Evidentemente, cabe todo el escepticismo que se quiera en la explicación de Grof y en mi versión de ella. Hay muchas preguntas que responder. ¿Son capaces de acordarse del Estadio 2 las criaturas nacidas por cesárea? Al ser sometidas a tratamiento con fármacos psicodélicos, ¿reproducen menos imágenes de terremotos y mareas catastróficas que las nacidas en partos normales? Y contrariamente, ¿son más propensas a contraer el peso psicológico del Estadio 2 las criaturas nacidas tras contracciones uterinas especialmente dolorosas inducidas al «trabajo electivo» por la hormona oxitocina? Si a la madre se le proporciona un fuerte sedante, ¿recordará la criatura, al alcanzar la madurez, una transición muy distinta desde el Estadio 1 directamente al Estadio 4, sin hacer nunca un relato radiante en una experiencia peritanática? ¿Pueden los neonatos resolver una imagen en el momento del nacimiento o son tan sólo sensibles a la luz y a la oscuridad? ¿Puede ser que la descripción, en una experiencia próxima a la muerte, de un dios brillante y cubierto de pelo sea una reposición perfeccionada de una imagen neonatal imperfecta? ¿Se seleccionaron los pacientes de Grof entre la más amplia serie posible de seres humanos, o están restringidos los relatos a un subconjunto no representativo de la comunidad humana?
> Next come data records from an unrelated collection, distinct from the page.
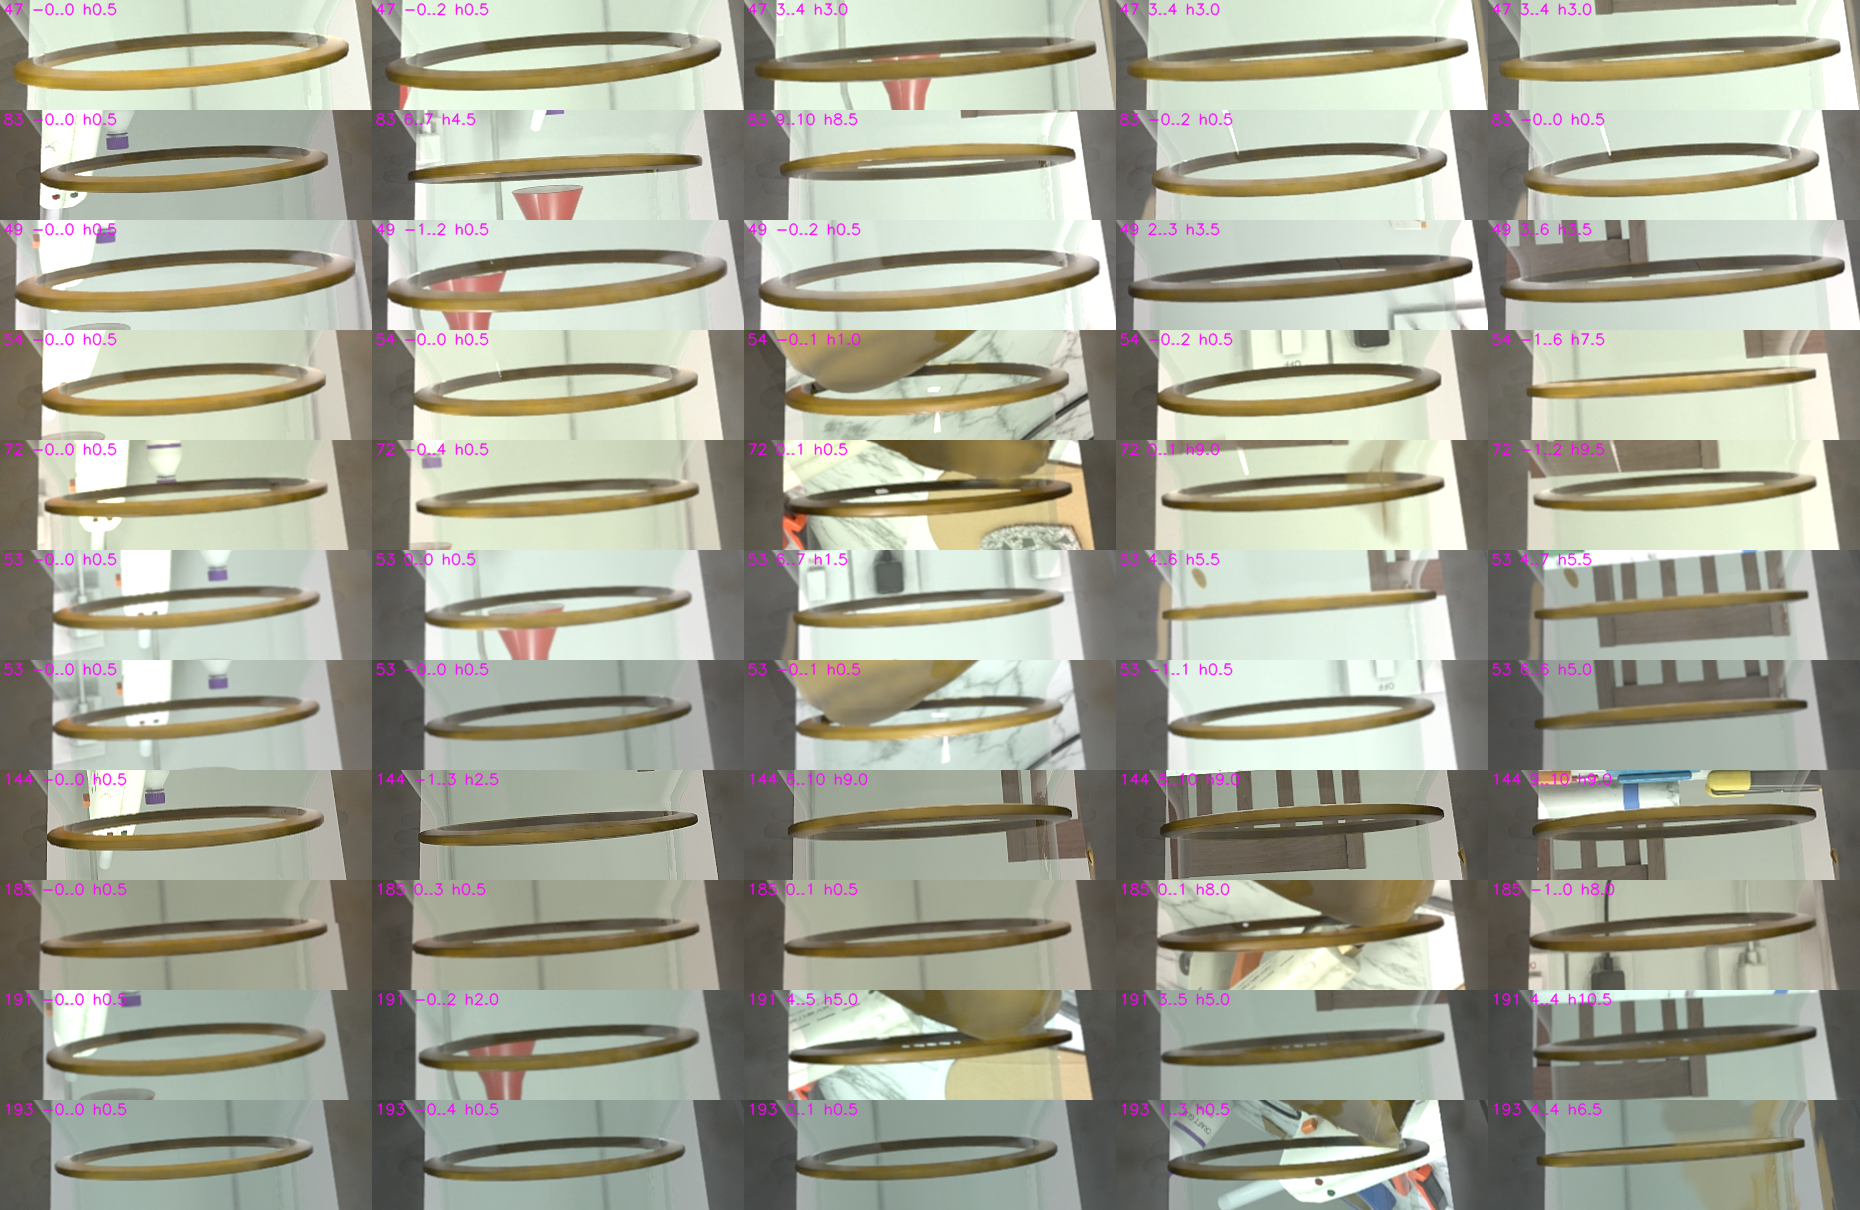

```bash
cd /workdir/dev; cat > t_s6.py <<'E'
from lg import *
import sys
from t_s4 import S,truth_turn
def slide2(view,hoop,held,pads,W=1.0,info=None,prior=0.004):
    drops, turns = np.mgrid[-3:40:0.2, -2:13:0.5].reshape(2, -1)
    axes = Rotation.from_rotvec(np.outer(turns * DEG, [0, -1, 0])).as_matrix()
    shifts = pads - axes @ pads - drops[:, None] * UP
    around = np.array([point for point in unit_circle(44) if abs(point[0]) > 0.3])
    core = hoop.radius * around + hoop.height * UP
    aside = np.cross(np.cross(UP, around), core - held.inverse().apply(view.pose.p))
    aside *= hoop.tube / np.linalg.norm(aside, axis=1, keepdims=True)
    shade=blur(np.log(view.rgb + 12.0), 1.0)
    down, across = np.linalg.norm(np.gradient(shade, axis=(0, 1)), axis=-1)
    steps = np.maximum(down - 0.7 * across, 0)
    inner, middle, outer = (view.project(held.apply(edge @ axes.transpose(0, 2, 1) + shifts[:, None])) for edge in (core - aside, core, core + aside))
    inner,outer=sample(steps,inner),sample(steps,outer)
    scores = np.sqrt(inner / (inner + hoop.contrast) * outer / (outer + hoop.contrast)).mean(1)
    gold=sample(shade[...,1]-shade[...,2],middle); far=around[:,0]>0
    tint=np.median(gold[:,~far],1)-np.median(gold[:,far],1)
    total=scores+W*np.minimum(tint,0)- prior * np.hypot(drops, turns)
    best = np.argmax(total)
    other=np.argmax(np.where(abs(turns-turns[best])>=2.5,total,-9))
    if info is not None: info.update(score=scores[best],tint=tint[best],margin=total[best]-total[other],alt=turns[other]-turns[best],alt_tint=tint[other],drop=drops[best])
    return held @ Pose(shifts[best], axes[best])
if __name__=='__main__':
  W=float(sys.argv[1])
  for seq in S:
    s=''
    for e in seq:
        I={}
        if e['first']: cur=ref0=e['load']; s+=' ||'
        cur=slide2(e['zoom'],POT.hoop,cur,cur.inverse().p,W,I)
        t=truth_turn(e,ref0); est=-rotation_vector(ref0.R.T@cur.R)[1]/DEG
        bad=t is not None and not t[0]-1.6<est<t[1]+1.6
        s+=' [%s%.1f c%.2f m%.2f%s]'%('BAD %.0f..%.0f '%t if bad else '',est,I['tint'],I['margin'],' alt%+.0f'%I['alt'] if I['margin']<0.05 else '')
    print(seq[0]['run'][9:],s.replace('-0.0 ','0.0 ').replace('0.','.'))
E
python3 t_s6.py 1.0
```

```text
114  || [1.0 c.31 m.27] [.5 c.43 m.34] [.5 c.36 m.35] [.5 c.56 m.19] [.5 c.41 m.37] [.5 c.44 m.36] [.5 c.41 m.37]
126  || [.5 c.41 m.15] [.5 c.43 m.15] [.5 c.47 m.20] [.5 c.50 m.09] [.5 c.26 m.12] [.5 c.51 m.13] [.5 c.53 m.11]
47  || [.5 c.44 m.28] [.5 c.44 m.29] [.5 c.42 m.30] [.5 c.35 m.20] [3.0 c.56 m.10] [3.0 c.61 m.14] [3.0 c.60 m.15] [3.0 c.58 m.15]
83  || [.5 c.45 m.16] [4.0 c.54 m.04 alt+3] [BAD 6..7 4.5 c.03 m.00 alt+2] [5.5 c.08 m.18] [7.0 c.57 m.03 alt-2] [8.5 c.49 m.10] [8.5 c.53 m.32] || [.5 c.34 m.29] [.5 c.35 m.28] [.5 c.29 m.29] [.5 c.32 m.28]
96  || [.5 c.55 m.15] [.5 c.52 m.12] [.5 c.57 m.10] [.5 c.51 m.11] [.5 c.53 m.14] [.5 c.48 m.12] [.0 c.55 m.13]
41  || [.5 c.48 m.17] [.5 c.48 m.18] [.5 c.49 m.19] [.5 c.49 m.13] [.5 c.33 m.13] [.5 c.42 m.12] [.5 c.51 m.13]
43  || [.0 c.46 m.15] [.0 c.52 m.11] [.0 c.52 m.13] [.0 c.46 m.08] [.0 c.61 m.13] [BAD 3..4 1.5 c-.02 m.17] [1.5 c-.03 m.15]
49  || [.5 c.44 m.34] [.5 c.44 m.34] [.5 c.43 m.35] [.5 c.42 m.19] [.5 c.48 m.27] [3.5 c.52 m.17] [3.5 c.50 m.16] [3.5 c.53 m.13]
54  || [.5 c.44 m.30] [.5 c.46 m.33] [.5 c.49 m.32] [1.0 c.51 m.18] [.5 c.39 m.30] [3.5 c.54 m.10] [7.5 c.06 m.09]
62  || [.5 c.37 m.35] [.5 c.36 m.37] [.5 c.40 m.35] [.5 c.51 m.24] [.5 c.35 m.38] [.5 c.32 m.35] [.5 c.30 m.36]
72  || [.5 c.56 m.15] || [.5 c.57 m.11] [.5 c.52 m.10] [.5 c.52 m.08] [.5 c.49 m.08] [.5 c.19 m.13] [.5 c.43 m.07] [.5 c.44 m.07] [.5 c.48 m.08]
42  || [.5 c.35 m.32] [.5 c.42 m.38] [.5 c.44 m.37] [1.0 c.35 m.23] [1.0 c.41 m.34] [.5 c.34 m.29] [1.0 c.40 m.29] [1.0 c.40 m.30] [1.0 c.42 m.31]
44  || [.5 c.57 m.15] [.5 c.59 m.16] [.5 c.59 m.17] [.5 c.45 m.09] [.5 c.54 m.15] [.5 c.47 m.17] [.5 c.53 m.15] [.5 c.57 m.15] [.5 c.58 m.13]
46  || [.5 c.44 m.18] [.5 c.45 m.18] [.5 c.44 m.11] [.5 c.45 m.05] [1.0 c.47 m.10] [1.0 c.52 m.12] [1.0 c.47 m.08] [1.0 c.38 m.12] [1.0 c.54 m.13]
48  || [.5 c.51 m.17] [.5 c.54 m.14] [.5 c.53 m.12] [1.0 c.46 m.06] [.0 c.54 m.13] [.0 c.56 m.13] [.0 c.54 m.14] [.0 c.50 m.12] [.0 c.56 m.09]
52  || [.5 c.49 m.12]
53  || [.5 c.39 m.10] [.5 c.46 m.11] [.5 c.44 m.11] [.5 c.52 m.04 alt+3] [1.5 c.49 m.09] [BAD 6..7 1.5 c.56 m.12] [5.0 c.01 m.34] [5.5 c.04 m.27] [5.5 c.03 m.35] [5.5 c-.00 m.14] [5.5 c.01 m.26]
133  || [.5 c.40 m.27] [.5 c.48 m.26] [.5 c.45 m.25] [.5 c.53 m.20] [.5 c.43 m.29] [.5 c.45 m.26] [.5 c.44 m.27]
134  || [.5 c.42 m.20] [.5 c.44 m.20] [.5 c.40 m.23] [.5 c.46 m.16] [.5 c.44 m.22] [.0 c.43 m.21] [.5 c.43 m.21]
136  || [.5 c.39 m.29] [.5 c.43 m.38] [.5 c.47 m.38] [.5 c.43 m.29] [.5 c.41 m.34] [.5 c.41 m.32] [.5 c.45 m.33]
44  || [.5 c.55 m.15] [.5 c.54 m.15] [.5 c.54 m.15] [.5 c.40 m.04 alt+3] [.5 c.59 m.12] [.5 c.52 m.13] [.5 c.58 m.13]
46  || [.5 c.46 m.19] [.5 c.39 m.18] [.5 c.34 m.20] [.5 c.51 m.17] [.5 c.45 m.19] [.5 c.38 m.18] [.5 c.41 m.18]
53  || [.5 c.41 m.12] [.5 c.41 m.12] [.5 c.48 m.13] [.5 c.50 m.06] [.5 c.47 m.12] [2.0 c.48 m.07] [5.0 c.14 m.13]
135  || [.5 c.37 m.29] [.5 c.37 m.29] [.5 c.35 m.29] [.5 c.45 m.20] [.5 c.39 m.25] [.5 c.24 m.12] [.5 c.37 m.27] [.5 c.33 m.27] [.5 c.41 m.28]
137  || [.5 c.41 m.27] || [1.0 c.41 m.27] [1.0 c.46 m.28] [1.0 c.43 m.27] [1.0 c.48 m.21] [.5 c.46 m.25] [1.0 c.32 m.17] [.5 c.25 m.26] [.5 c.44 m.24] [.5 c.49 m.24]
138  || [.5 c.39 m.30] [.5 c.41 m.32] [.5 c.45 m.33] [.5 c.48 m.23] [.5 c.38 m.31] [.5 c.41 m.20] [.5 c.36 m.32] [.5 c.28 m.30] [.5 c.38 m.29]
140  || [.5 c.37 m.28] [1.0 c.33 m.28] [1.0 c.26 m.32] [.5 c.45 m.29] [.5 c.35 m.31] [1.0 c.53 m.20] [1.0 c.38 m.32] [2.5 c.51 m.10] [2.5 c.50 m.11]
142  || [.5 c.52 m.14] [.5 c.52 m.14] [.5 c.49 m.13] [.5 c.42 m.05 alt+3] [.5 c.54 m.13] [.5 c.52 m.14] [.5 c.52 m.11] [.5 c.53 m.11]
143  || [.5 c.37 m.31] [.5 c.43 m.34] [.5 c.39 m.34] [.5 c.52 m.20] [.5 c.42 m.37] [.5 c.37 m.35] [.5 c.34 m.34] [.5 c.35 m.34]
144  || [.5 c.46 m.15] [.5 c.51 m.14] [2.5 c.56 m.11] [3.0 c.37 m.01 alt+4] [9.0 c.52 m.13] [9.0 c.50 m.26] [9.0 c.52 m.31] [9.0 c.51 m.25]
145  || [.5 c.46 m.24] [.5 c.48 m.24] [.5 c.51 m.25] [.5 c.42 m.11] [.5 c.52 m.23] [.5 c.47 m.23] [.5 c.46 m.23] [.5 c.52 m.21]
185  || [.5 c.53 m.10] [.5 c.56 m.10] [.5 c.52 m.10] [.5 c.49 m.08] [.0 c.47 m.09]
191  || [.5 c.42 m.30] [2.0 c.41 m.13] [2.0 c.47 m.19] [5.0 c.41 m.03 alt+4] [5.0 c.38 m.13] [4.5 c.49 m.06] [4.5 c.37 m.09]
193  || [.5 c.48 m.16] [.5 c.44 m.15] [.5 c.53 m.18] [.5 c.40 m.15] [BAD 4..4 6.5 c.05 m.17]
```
Es fácil comprender que puede haber más objeciones personales a esas ideas. Una resistencia parecida tal vez a ese tipo de chauvinismo que se detecta en algunas justificaciones de las costumbres gastronómicas de los carnívoros: las langostas marinas no tienen sistema nervioso central; no les sabe mal que las dejen caer vivas en el agua hirviendo. Bien, es posible. Pero los aficionados a las langostas tienen evidente interés en favor de esa hipótesis concreta sobre la neurofisiología del dolor. De igual forma, me pregunto si los adultos no tienen un marcado interés por creer que las criaturas sólo poseen poderes de percepción y memoria muy limitados, que no existe forma en que la experiencia del nacimiento pueda ejercer una influencia profunda y, en particular, una influencia profundamente negativa.
Si Grof está efectivamente en lo cierto, debemos preguntarnos por qué son posibles esos recuerdos. Por qué, si la experiencia perinatal ha producido una enorme desdicha, la evolución no ha descartado las consecuencias psicológicas negativas. Hay algunos parámetros que los recién nacidos tienen que cumplir: tienen que ser buenos chupadores; si no, morirían. Deben ser bellos, porque por lo menos en épocas anteriores de la historia humana, las criaturas que de alguna manera parecían atrayentes eran cuidadas con mayor esmero. Pero, ¿deben ver imágenes de su entorno los recién nacidos? ¿Deben recordar los horrores de la experiencia perinatal? ¿En qué sentido hay un valor de supervivencia en ello? La respuesta puede ser la de que los pros superan a las contras; tal vez la pérdida de un universo al que estamos perfectamente ajustados nos estimula poderosamente a cambiar el mundo y a mejorar las condiciones del hombre. Tal vez esta voluntad de esfuerzo y búsqueda que posee el espíritu humano no existiría si no fuese por los horrores del nacimiento.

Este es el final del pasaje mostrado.